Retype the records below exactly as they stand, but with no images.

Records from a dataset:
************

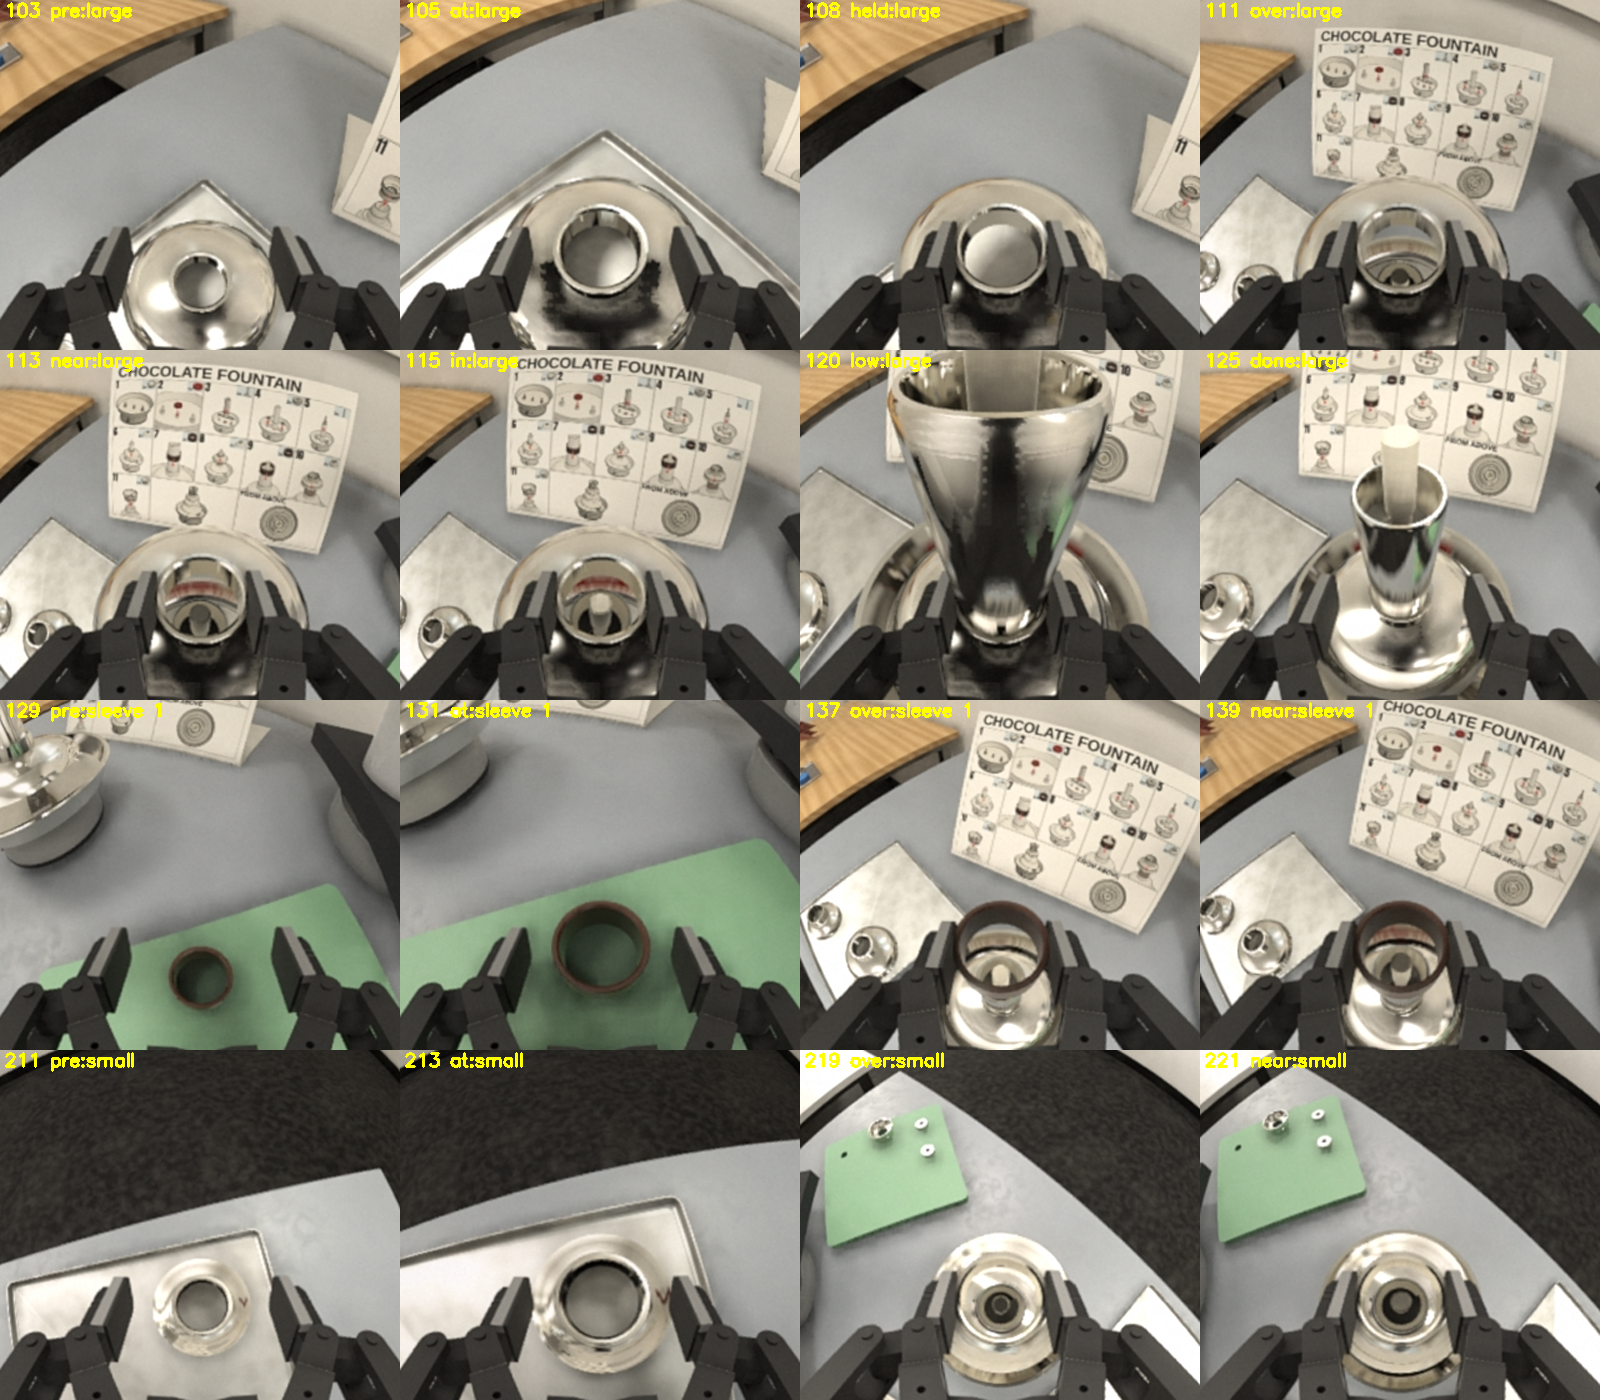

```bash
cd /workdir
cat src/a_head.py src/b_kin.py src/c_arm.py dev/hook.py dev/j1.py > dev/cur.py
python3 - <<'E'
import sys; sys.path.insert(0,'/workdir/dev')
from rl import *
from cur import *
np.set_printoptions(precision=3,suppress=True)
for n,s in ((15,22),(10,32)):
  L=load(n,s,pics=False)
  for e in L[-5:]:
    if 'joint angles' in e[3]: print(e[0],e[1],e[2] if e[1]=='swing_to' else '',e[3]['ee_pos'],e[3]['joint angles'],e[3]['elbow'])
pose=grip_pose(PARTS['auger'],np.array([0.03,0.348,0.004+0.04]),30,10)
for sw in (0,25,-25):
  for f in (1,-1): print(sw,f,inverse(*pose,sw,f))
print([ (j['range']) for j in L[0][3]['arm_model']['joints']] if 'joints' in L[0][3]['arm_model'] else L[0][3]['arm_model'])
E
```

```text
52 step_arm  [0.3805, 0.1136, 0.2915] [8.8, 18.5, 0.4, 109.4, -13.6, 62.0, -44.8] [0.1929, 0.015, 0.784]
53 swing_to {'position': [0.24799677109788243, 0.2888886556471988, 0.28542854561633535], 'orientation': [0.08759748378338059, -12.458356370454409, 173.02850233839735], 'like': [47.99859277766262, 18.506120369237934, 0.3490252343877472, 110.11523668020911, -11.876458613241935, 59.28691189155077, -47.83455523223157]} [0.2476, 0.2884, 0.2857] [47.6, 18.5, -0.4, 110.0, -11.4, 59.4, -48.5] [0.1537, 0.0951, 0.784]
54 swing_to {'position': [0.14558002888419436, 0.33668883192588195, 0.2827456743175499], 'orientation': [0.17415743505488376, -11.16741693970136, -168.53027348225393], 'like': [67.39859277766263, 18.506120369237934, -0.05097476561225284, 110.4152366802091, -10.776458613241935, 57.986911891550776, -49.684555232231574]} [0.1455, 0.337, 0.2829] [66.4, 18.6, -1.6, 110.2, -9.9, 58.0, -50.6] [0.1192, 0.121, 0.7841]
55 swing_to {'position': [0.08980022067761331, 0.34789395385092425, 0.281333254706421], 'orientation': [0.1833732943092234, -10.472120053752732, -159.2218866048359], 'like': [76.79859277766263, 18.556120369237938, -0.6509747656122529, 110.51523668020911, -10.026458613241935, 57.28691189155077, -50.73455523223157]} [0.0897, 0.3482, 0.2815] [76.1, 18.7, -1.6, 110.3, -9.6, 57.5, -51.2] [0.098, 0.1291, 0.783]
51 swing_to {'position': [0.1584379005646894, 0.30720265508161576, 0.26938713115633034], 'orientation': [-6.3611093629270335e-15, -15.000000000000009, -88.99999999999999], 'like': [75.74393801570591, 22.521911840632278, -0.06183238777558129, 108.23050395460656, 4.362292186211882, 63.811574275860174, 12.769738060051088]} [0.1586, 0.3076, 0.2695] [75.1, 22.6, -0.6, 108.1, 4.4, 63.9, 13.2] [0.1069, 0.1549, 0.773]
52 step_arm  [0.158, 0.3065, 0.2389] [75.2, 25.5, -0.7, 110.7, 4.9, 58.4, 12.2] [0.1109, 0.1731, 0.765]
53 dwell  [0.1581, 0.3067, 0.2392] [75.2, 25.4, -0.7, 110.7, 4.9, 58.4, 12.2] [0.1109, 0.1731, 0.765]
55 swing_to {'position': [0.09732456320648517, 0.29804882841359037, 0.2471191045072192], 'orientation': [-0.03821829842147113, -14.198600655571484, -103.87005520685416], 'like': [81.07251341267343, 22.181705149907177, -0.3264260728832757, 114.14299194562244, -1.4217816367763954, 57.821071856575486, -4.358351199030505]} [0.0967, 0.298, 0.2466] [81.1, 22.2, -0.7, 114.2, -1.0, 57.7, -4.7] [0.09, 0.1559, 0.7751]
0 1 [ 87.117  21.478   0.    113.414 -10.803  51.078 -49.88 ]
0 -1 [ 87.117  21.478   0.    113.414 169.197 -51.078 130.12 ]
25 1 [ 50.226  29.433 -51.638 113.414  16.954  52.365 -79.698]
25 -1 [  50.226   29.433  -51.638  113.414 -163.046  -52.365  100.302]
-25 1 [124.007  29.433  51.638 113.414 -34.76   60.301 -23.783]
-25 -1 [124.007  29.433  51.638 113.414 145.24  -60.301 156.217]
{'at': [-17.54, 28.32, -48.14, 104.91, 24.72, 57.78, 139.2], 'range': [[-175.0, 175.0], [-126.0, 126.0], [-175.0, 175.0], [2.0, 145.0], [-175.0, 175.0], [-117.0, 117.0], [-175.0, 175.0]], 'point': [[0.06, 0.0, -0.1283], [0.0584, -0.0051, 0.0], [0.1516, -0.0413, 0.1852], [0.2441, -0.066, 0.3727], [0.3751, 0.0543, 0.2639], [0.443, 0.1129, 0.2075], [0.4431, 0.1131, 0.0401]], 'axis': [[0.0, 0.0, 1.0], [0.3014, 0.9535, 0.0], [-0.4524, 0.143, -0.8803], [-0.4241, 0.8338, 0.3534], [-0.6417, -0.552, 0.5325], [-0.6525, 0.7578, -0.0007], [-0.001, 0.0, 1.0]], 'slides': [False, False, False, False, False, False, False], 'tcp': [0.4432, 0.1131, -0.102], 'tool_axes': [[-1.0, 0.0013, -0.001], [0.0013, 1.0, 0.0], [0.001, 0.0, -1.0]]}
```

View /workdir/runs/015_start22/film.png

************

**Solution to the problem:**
```bash
cd /workdir
cat src/a_head.py src/b_kin.py src/c_arm.py dev/hook.py dev/j1.py > dev/cur.py
python3 - <<'E'
import sys; sys.path.insert(0,'/workdir/dev')
from rl import *
from cur import *
np.set_printoptions(precision=3,suppress=True)
for n,s in ((15,22),(10,32)):
  L=load(n,s,pics=False)
  for e in L[-5:]:
    if 'joint angles' in e[3]: print(e[0],e[1],e[2] if e[1]=='swing_to' else '',e[3]['ee_pos'],e[3]['joint angles'],e[3]['elbow'])
pose=grip_pose(PARTS['auger'],np.array([0.03,0.348,0.004+0.04]),30,10)
for sw in (0,25,-25):
  for f in (1,-1): print(sw,f,inverse(*pose,sw,f))
print([ (j['range']) for j in L[0][3]['arm_model']['joints']] if 'joints' in L[0][3]['arm_model'] else L[0][3]['arm_model'])
E
```

```text
52 step_arm  [0.3805, 0.1136, 0.2915] [8.8, 18.5, 0.4, 109.4, -13.6, 62.0, -44.8] [0.1929, 0.015, 0.784]
53 swing_to {'position': [0.24799677109788243, 0.2888886556471988, 0.28542854561633535], 'orientation': [0.08759748378338059, -12.458356370454409, 173.02850233839735], 'like': [47.99859277766262, 18.506120369237934, 0.3490252343877472, 110.11523668020911, -11.876458613241935, 59.28691189155077, -47.83455523223157]} [0.2476, 0.2884, 0.2857] [47.6, 18.5, -0.4, 110.0, -11.4, 59.4, -48.5] [0.1537, 0.0951, 0.784]
54 swing_to {'position': [0.14558002888419436, 0.33668883192588195, 0.2827456743175499], 'orientation': [0.17415743505488376, -11.16741693970136, -168.53027348225393], 'like': [67.39859277766263, 18.506120369237934, -0.05097476561225284, 110.4152366802091, -10.776458613241935, 57.986911891550776, -49.684555232231574]} [0.1455, 0.337, 0.2829] [66.4, 18.6, -1.6, 110.2, -9.9, 58.0, -50.6] [0.1192, 0.121, 0.7841]
55 swing_to {'position': [0.08980022067761331, 0.34789395385092425, 0.281333254706421], 'orientation': [0.1833732943092234, -10.472120053752732, -159.2218866048359], 'like': [76.79859277766263, 18.556120369237938, -0.6509747656122529, 110.51523668020911, -10.026458613241935, 57.28691189155077, -50.73455523223157]} [0.0897, 0.3482, 0.2815] [76.1, 18.7, -1.6, 110.3, -9.6, 57.5, -51.2] [0.098, 0.1291, 0.783]
51 swing_to {'position': [0.1584379005646894, 0.30720265508161576, 0.26938713115633034], 'orientation': [-6.3611093629270335e-15, -15.000000000000009, -88.99999999999999], 'like': [75.74393801570591, 22.521911840632278, -0.06183238777558129, 108.23050395460656, 4.362292186211882, 63.811574275860174, 12.769738060051088]} [0.1586, 0.3076, 0.2695] [75.1, 22.6, -0.6, 108.1, 4.4, 63.9, 13.2] [0.1069, 0.1549, 0.773]
52 step_arm  [0.158, 0.3065, 0.2389] [75.2, 25.5, -0.7, 110.7, 4.9, 58.4, 12.2] [0.1109, 0.1731, 0.765]
53 dwell  [0.1581, 0.3067, 0.2392] [75.2, 25.4, -0.7, 110.7, 4.9, 58.4, 12.2] [0.1109, 0.1731, 0.765]
55 swing_to {'position': [0.09732456320648517, 0.29804882841359037, 0.2471191045072192], 'orientation': [-0.03821829842147113, -14.198600655571484, -103.87005520685416], 'like': [81.07251341267343, 22.181705149907177, -0.3264260728832757, 114.14299194562244, -1.4217816367763954, 57.821071856575486, -4.358351199030505]} [0.0967, 0.298, 0.2466] [81.1, 22.2, -0.7, 114.2, -1.0, 57.7, -4.7] [0.09, 0.1559, 0.7751]
0 1 [ 87.117  21.478   0.    113.414 -10.803  51.078 -49.88 ]
0 -1 [ 87.117  21.478   0.    113.414 169.197 -51.078 130.12 ]
25 1 [ 50.226  29.433 -51.638 113.414  16.954  52.365 -79.698]
25 -1 [  50.226   29.433  -51.638  113.414 -163.046  -52.365  100.302]
-25 1 [124.007  29.433  51.638 113.414 -34.76   60.301 -23.783]
-25 -1 [124.007  29.433  51.638 113.414 145.24  -60.301 156.217]
{'at': [-17.54, 28.32, -48.14, 104.91, 24.72, 57.78, 139.2], 'range': [[-175.0, 175.0], [-126.0, 126.0], [-175.0, 175.0], [2.0, 145.0], [-175.0, 175.0], [-117.0, 117.0], [-175.0, 175.0]], 'point': [[0.06, 0.0, -0.1283], [0.0584, -0.0051, 0.0], [0.1516, -0.0413, 0.1852], [0.2441, -0.066, 0.3727], [0.3751, 0.0543, 0.2639], [0.443, 0.1129, 0.2075], [0.4431, 0.1131, 0.0401]], 'axis': [[0.0, 0.0, 1.0], [0.3014, 0.9535, 0.0], [-0.4524, 0.143, -0.8803], [-0.4241, 0.8338, 0.3534], [-0.6417, -0.552, 0.5325], [-0.6525, 0.7578, -0.0007], [-0.001, 0.0, 1.0]], 'slides': [False, False, False, False, False, False, False], 'tcp': [0.4432, 0.1131, -0.102], 'tool_axes': [[-1.0, 0.0013, -0.001], [0.0013, 1.0, 0.0], [0.001, 0.0, -1.0]]}
```

View /workdir/runs/015_start22/film.png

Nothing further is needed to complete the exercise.